Tellingly, the newspaper’s website had 39 comments on the story, both for and against. Usually, there are none. After all, Telluride is a ski town, said one commentator.

 

Avon makes connection

AVON, Colo. – By several very different measures, the opening of a new $500 million hotel in Avon last week at the base of Beaver Creek was a big deal.

The Westin Riverfront Resort and Spa is physically big and tall, with 210 rooms that range in size from studios to three-bedroom condominiums.

It is also being branded as green. The developer, East West Partners, has applied to be certified under the lowest of four levels in the LEED (for Leaders in Energy and Environmental Design) program. If so certified, it will be the first hotel in Colorado to get a LEED designation.

Not least, the hotel directly links Avon — via a new gondola — to the ski slopes of Beaver Creek. With that link, Avon now claims itself as “beachfront” property, which boosters and planners think will add punch to redevelopment efforts in the town.

The “green” measures at the Westin are sometimes obvious, as in the VIP parking spaces for hybrid vehicles.
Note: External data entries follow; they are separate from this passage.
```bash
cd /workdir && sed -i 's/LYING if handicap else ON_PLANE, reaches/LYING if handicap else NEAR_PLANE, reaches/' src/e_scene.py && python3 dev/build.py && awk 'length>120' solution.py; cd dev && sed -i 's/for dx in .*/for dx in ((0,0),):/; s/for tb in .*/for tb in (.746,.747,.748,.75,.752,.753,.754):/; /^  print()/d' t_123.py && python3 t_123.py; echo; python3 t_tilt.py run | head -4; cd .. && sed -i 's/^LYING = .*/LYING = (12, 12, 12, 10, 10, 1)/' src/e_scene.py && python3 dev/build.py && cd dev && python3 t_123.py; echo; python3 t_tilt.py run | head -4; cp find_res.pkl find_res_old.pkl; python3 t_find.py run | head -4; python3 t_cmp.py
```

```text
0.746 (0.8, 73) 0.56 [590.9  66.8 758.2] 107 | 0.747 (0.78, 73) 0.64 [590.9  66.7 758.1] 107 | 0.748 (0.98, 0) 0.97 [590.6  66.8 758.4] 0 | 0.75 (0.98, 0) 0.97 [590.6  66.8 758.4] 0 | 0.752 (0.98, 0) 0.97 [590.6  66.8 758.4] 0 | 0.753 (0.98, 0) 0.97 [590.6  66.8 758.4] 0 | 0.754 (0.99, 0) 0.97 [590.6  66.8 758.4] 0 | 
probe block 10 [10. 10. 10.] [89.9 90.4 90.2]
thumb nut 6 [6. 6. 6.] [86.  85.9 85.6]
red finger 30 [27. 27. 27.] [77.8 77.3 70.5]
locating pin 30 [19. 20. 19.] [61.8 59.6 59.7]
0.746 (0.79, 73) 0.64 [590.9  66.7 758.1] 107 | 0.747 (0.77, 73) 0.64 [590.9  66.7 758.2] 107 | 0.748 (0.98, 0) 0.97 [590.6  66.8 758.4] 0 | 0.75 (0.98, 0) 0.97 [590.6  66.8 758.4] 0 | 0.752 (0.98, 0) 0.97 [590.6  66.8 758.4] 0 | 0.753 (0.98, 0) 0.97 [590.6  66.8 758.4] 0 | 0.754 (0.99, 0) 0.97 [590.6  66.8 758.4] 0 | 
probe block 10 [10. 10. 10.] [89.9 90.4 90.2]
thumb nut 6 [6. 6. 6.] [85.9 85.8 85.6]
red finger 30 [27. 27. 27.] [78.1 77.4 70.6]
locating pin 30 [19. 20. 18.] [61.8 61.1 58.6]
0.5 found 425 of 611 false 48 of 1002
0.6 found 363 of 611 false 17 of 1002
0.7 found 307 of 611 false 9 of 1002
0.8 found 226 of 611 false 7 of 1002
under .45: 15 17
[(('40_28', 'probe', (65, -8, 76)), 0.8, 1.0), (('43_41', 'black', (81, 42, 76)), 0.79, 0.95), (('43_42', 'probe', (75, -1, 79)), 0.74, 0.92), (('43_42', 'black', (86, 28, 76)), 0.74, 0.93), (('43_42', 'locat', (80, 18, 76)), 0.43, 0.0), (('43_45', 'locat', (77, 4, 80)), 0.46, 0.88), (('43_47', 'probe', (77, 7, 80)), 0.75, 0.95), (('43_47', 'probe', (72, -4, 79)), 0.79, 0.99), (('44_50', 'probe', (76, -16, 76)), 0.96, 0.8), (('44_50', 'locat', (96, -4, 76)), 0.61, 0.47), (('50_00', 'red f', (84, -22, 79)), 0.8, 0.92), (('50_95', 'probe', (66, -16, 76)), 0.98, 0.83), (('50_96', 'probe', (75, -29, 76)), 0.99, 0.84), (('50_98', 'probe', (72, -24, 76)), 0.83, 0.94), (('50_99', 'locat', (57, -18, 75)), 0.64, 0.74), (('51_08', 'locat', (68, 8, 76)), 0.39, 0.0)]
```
There will be recycling stations for guests on every floor. Less obvious is that more than half of construction waste was recycled or salvaged.
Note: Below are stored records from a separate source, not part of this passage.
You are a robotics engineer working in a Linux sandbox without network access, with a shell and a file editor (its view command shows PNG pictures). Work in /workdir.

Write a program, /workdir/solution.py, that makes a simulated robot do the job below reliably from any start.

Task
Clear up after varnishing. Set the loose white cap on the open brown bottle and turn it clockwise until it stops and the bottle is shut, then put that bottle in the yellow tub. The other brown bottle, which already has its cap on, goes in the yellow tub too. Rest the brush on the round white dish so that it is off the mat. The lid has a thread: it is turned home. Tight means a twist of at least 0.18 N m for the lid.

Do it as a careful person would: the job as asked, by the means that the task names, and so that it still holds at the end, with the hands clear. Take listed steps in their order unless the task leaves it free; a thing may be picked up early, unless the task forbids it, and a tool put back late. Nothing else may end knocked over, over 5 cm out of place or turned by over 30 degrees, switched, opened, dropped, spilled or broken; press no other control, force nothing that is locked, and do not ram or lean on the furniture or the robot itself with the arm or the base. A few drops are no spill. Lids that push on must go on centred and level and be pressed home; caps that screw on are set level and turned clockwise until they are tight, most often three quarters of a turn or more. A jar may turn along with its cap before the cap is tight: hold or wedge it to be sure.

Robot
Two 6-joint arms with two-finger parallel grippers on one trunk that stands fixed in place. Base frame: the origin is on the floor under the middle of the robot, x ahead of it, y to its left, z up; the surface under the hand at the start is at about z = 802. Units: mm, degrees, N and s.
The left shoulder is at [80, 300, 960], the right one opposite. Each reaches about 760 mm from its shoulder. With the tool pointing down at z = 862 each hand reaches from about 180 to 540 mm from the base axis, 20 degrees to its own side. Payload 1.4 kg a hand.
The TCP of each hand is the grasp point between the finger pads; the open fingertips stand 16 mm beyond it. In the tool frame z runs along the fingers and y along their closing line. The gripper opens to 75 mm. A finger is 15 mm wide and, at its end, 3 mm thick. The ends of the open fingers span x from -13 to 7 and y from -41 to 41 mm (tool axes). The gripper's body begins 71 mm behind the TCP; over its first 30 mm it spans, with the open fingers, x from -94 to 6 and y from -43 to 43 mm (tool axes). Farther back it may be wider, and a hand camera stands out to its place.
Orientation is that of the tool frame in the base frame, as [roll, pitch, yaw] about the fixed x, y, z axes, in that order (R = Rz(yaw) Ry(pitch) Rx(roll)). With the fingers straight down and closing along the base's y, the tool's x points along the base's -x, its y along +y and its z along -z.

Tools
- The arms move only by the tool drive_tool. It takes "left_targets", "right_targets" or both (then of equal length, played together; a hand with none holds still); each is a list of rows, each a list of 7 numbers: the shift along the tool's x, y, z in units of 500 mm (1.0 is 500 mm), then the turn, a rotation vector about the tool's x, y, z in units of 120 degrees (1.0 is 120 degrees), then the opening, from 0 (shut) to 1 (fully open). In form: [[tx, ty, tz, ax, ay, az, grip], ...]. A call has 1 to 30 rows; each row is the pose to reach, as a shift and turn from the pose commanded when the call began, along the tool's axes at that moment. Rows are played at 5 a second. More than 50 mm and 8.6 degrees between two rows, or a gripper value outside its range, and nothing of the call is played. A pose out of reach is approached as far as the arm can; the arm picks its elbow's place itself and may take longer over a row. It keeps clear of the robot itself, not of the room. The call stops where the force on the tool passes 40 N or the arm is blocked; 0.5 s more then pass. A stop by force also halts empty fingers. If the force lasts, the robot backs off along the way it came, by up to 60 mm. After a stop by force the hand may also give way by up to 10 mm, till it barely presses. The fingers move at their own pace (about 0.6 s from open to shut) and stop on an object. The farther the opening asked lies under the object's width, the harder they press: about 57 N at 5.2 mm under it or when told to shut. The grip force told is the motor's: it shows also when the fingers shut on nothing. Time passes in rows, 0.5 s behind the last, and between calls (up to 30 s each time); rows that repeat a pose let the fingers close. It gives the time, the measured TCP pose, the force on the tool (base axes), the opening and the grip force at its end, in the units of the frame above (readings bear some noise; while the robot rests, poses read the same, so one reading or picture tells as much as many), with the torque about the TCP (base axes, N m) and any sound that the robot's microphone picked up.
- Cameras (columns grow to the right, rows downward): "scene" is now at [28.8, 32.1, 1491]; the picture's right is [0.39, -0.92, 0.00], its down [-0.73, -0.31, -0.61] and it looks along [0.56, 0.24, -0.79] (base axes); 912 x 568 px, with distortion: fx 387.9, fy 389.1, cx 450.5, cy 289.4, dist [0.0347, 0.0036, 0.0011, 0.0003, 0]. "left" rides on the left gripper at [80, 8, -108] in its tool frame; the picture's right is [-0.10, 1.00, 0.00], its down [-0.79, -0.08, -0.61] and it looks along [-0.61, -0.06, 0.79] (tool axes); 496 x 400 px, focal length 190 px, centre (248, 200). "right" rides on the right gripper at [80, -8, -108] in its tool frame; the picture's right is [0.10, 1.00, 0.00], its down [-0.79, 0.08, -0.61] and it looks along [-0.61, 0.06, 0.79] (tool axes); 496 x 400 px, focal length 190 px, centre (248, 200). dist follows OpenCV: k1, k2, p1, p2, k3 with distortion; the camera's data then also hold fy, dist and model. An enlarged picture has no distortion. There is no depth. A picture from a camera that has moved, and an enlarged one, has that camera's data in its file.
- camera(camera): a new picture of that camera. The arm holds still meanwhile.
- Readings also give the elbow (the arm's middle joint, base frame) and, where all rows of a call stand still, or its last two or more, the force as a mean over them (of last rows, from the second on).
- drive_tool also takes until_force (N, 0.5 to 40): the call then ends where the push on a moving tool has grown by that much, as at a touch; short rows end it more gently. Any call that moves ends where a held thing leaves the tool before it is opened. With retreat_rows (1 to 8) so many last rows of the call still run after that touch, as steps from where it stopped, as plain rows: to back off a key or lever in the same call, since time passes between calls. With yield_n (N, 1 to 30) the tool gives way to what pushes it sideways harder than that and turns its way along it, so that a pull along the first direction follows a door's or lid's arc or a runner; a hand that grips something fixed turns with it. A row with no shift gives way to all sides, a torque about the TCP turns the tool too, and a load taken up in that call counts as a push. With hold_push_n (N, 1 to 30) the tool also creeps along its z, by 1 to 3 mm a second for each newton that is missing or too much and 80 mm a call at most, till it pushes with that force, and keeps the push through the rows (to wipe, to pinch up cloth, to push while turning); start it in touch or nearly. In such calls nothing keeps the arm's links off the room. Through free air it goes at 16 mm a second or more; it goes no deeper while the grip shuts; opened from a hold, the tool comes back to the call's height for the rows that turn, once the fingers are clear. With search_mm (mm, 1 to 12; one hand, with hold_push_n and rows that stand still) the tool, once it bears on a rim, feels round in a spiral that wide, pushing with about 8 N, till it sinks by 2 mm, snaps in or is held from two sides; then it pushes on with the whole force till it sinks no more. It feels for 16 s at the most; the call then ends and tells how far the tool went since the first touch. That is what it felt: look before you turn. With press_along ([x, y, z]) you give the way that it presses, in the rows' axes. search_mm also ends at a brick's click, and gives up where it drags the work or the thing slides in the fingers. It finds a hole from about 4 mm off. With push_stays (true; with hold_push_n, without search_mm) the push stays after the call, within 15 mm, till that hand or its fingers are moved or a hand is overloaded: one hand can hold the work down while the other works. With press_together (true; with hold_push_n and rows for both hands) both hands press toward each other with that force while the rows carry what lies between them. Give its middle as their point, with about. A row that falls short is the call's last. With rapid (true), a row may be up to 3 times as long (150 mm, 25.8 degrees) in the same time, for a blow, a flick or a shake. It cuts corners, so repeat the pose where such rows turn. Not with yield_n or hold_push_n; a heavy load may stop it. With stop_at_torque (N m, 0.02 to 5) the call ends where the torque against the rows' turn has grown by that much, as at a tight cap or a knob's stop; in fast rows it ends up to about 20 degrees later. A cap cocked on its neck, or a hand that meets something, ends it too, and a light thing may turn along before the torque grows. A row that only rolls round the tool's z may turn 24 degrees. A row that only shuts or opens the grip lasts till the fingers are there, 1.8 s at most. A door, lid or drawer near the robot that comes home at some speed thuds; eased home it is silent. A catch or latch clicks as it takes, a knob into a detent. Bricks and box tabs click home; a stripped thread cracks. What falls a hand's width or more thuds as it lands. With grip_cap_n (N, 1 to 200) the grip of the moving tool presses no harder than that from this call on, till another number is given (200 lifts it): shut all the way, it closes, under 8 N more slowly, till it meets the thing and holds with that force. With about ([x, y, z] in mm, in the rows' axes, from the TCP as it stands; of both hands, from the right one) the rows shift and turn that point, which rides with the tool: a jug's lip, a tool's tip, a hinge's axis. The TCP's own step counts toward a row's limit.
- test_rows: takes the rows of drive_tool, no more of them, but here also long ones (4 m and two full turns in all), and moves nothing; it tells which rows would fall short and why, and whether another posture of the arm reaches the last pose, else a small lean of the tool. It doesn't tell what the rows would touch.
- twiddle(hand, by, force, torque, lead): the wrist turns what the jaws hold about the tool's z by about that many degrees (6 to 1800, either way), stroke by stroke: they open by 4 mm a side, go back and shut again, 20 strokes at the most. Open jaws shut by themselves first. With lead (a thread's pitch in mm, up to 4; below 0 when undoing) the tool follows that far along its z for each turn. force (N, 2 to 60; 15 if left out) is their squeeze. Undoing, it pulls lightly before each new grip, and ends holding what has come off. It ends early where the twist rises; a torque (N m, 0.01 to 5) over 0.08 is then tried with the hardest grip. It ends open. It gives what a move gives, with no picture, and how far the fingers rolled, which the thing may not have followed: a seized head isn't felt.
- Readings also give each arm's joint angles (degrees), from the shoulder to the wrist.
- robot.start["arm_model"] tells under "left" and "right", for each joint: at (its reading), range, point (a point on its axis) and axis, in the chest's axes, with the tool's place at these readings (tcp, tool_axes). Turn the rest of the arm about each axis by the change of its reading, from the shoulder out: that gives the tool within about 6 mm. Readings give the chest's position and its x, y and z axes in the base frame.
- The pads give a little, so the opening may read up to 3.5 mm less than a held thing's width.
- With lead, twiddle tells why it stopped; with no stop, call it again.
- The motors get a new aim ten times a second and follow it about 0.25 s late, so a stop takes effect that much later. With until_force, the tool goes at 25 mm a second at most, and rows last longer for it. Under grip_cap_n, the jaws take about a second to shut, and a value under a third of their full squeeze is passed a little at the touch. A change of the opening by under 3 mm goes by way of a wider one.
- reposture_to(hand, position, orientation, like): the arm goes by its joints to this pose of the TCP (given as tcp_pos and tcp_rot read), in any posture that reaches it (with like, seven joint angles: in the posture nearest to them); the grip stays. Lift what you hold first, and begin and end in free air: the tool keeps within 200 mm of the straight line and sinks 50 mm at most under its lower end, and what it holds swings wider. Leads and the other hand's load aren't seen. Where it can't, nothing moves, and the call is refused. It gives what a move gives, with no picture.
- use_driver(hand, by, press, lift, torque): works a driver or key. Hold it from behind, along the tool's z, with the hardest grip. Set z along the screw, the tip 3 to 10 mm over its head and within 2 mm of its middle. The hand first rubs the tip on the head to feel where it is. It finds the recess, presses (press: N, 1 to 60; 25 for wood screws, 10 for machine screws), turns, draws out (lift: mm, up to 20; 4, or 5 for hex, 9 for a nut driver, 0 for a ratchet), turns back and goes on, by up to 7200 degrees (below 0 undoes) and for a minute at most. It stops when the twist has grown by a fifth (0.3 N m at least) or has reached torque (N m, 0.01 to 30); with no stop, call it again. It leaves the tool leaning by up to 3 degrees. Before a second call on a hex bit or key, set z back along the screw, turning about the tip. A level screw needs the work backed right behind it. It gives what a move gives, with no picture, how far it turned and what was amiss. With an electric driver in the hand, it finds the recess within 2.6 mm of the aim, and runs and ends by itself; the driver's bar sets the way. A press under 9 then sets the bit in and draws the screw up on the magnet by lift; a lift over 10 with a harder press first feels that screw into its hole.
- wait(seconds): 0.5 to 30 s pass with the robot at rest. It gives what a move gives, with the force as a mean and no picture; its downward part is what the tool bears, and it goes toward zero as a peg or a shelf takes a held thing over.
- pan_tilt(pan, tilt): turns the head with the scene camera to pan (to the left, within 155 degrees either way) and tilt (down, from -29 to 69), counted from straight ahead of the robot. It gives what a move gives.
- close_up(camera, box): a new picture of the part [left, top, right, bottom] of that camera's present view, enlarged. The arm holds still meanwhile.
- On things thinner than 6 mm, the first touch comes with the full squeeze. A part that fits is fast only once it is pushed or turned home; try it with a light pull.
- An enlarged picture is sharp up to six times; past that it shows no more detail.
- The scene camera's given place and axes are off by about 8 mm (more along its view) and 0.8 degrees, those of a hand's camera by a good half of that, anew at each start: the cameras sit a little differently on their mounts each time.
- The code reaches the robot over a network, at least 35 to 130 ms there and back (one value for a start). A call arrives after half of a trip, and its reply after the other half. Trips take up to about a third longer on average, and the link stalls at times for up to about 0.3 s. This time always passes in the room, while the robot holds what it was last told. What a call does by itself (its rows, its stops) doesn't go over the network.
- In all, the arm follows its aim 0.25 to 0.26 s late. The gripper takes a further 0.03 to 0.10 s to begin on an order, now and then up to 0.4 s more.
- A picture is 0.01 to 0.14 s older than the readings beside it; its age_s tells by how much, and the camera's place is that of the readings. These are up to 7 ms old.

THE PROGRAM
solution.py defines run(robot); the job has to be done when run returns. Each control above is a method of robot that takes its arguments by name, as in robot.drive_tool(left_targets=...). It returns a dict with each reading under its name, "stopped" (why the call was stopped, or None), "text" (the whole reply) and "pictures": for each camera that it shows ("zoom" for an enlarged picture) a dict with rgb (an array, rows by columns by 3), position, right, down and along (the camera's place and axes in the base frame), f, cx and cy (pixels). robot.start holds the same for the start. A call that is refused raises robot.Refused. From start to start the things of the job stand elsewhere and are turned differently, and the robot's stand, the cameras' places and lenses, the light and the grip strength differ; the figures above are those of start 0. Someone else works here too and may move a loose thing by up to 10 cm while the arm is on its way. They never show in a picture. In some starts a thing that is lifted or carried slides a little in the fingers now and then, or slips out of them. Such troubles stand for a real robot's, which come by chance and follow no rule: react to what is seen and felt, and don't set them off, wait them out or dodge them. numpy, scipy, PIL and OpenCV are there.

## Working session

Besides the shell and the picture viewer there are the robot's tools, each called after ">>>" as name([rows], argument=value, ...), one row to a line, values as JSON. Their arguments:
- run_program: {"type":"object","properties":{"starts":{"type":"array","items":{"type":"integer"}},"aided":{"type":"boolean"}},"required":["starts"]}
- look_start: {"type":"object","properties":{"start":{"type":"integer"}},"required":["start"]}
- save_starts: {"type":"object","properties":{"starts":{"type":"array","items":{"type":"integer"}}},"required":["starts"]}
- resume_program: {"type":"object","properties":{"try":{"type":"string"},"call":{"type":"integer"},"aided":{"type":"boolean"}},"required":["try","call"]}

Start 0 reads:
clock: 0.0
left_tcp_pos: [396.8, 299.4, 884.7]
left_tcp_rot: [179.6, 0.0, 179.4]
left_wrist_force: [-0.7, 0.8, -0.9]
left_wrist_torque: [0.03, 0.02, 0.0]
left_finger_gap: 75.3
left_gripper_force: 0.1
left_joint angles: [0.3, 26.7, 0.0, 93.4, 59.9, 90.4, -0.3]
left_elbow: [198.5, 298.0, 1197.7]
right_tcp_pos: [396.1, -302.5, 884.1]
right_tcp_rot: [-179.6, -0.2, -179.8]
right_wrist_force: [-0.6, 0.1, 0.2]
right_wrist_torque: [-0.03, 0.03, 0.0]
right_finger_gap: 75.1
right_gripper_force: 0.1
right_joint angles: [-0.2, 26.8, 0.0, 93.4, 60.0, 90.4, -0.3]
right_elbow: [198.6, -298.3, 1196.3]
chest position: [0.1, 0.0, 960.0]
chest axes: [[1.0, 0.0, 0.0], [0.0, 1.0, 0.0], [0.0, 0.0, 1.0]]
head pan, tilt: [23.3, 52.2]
Helping add points to the LEED designation are transportation connections that reduce the need for cars. Adjacent to the hotel is a new bus hub for Avon.

“One of Vail’s greatest strengths is its bus system, and now Avon’s getting there,” Harry Frampton, the managing director of East West Partners, told the Vail Daily.

As well, the hotel is along currently unused railroad tracks that transportation planners hope will be used for passenger traffic by 2030.

Avon was incorporated in 1979, or 13 years after Vail. It struggled at the outset. A massive condominium project was stalled by the real-estate bust from the mid-1980s well into the 1990s. Development was heavily car-centric. Instead, the sheen of resort development leapfrogged to Edwards, which became the centre of activity for the emerging community of well-heeled locals but also second-home owners.

Avon, though, intends to stay in the game with a major redevelopment that will create a pedestrian-friendly collection of businesses called Main Street in an area adjacent to the new Westin and other tall lodging properties.

 

DeVilbiss, 73, helped defeat Marble ski area

ASPEN, Colo. – J.E. DeVilbiss, a retired district court judge, has died at the age of 73. He was an Aspen City Council member at the time of his death, but The Aspen Times says one of his most notable accomplishments may have occurred in the early 1970s, when an ill-advised ski area was being promoted at the old mining town of Marble. Marble is relatively close to Aspen, but because of Colorado’s often nonsensical county boundaries, it is instead located in Gunnison County. The courthouse is located two to three hours away. Friends say that Gunnison County might well have approved the ski area were it not for the tag-team work of DeVilbiss, then an attorney in Carbondale, and other activists.

 

BASE jumper breaks leg

CANMORE, Alberta   – A man from Calgary who parachuted off the top of a mountain in a provincial park near Banff and Canmore got off with a broken leg when his parachute malfunctioned, causing him to spiral into the side of Mount Yamnuska, reports the Rocky Mountain Outlook. Although Alberta laws allow for fines for this type of activity, called BASE jumping, the individuals were not charged.